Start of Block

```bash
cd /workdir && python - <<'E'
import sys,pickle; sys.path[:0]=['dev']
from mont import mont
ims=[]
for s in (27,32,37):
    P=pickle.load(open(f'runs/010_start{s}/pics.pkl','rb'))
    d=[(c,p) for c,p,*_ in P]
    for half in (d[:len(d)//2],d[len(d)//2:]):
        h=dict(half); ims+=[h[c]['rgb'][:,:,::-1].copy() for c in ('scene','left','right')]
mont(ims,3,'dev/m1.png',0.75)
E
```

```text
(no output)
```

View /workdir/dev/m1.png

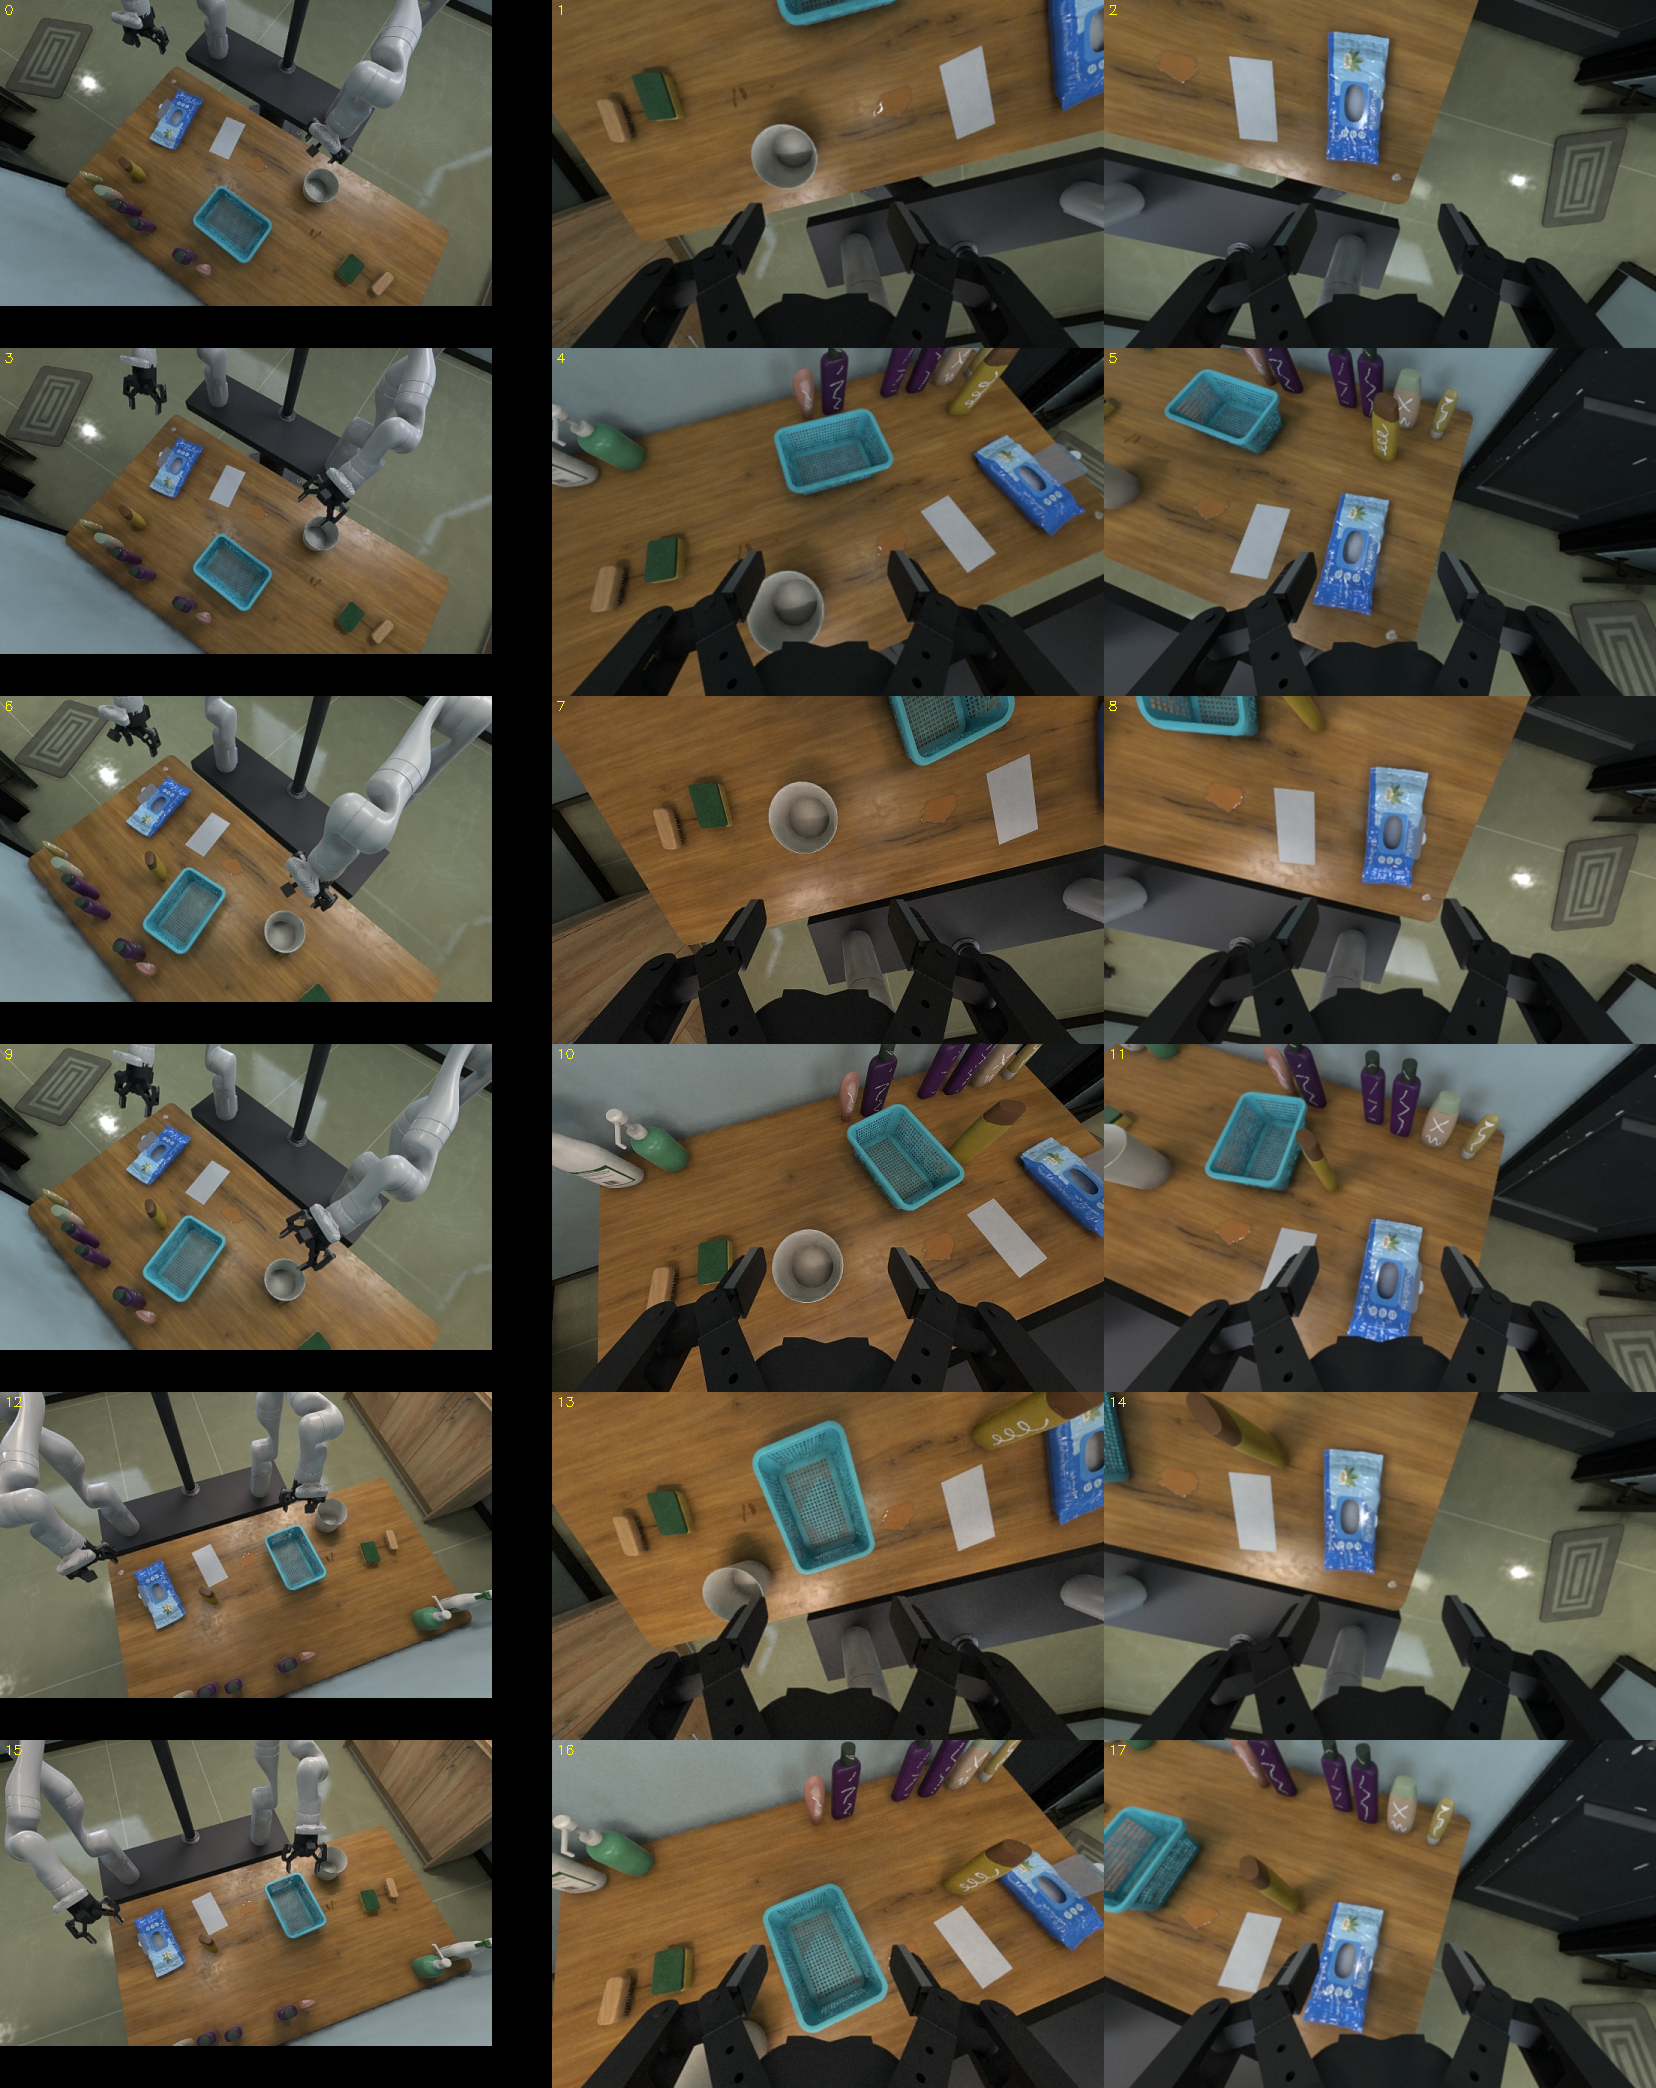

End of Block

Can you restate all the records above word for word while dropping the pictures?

```bash
cd /workdir && python - <<'E'
import sys,pickle; sys.path[:0]=['dev']
from mont import mont
ims=[]
for s in (27,32,37):
    P=pickle.load(open(f'runs/010_start{s}/pics.pkl','rb'))
    d=[(c,p) for c,p,*_ in P]
    for half in (d[:len(d)//2],d[len(d)//2:]):
        h=dict(half); ims+=[h[c]['rgb'][:,:,::-1].copy() for c in ('scene','left','right')]
mont(ims,3,'dev/m1.png',0.75)
E
```

```text
(no output)
```

View /workdir/dev/m1.png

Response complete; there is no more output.